Assessing Relation between the Sukuk Market and Islamic Banks to Strengthen the Islamic Financial System: Evidence in Indonesia

Abstract:

 If the company needs a funding source by staying compliant with Islamic law, there is an option, namely to take financing at an Islamic bank or by issuing sukuk. Both financial instruments are sources of Islamic funding th at are currently growing and being widely studied by researchers. Along with its development the question arises how the existence of Islamic banks whose main business is in the financing sector with the continued growth of sukuk issued by corporations. This study examines the relationship between these two Islamic funding instruments by examining the impact of the growth of corporate sukuk on the ratio of Islamic banking in Indonesia. This study uses monthly secondary time series data from June 2016 to June 2019. The dependent variable is the ratio of Islamic banking to the Capital Adequacy Ratio (CAR) as an indicator of capital and Financing to Deposit Ratio (FDR) as an indicator of the level of liquidity, while the independent variable uses outstanding corporate sukuk and corporate sukuk yields as a proxy for sukuk growth. Testing data in this study uses quantitative methods with the Vector Auto Regression (VAR) model and the Granger Causality Test. This study also uses Impulse Response Function (IRF) and Variance Decomposition (VD) for further analysis. The results of this study indicate that the growth of the corporate sukuk market has a relationship with the ratio of Islamic banking.
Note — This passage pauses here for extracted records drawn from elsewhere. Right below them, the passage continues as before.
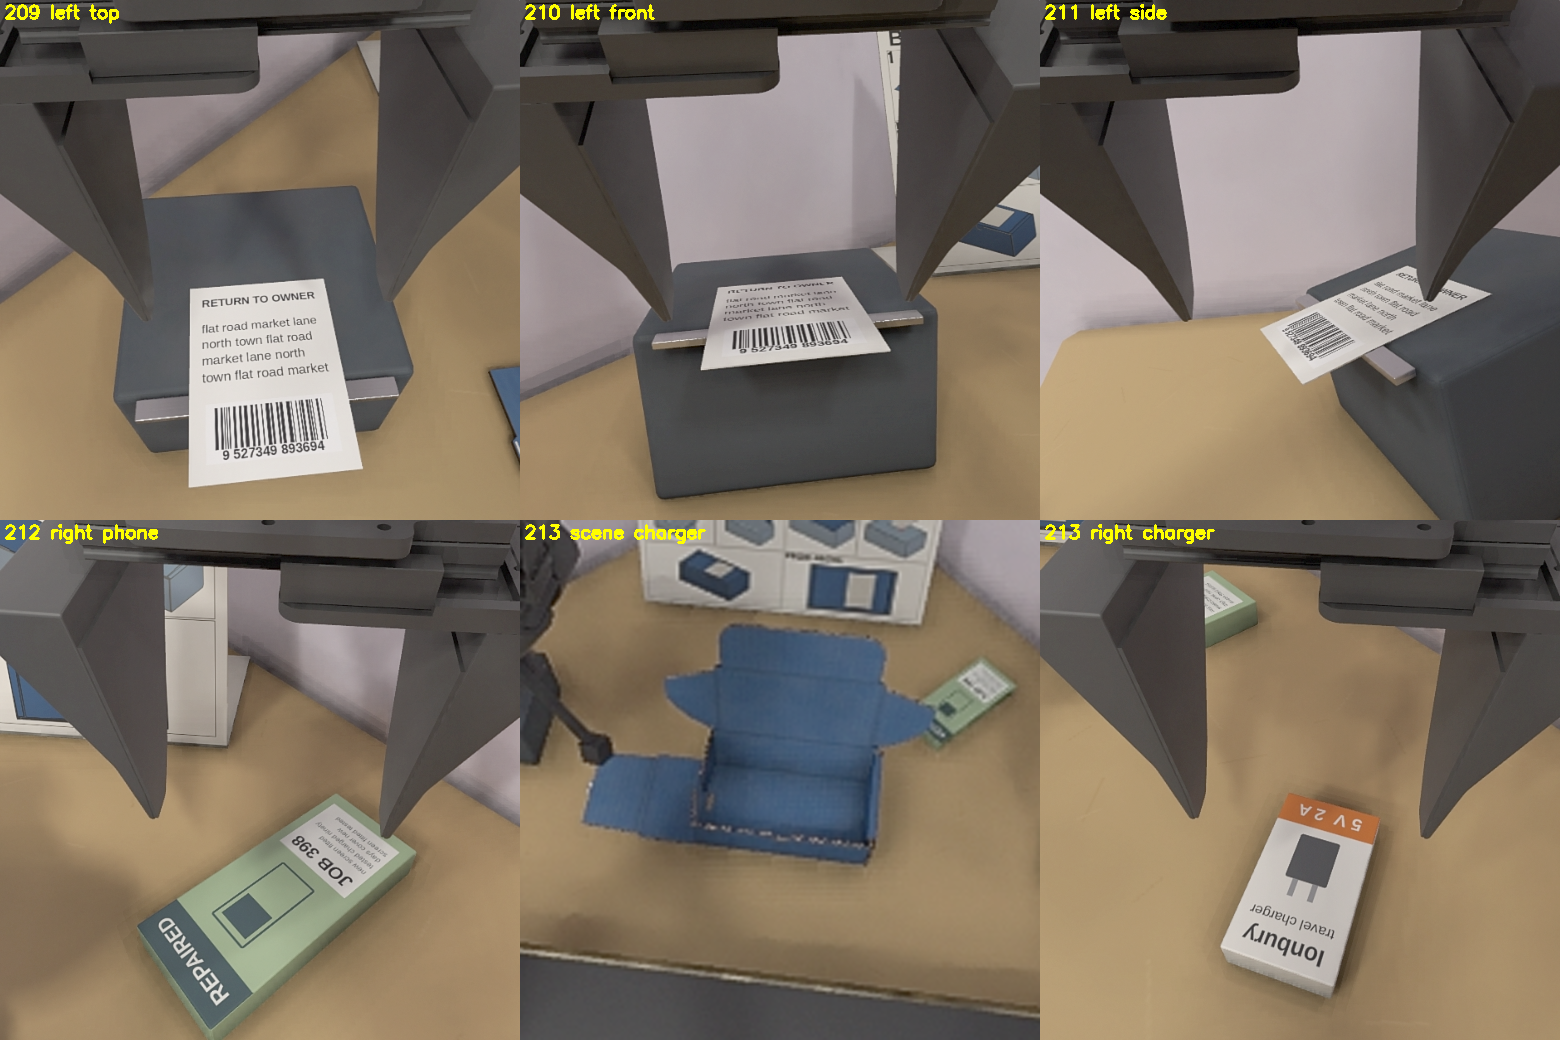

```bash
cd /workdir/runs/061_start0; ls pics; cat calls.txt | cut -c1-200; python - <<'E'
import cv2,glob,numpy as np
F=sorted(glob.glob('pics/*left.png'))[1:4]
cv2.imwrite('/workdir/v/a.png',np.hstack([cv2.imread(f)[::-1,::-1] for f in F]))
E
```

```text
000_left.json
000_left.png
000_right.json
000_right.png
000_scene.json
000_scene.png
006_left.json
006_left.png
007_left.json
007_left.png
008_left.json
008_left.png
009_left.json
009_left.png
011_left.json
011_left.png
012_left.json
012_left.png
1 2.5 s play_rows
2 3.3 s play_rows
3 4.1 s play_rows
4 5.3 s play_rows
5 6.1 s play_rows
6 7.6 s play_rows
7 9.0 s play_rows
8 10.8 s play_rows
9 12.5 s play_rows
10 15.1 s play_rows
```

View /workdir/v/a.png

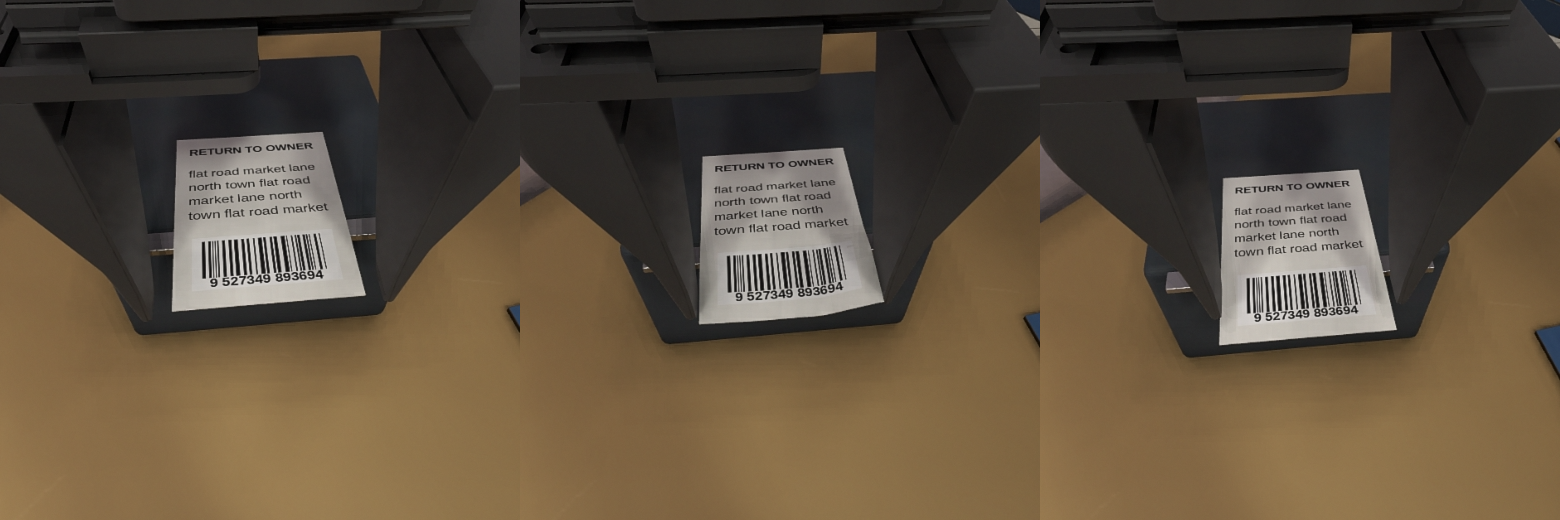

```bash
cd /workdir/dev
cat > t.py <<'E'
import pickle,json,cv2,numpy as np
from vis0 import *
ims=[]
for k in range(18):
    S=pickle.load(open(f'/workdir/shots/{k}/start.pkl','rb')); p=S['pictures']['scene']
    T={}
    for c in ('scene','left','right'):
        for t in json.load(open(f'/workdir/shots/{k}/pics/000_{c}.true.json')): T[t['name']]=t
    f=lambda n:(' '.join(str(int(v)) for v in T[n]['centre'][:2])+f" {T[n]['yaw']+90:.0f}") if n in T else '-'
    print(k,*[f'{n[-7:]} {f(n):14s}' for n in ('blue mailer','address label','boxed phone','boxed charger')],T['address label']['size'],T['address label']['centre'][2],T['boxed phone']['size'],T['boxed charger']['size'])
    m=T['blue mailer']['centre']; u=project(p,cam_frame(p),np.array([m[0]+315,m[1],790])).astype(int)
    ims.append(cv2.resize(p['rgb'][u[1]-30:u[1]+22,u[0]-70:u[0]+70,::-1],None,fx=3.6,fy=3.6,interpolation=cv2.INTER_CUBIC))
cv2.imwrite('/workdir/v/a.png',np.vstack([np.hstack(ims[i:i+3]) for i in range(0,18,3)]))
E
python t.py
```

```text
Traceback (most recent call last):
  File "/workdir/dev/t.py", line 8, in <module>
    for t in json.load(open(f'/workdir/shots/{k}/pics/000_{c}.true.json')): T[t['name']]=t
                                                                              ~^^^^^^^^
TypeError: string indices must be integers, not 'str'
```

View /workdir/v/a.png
The increase in the volume of outstanding sukuk has a positive effect on Islamic bank CAR, but has a negative effect on Islamic bank FDR. While sukuk yield variables produce a positive relationship with Islamic bank FDR but have a negative relationship with Islamic bank CAR. So that the growth of corporate sukuk is relevant to be considered as an exogenous factor affecting the ratio of Islamic banking in Indonesia.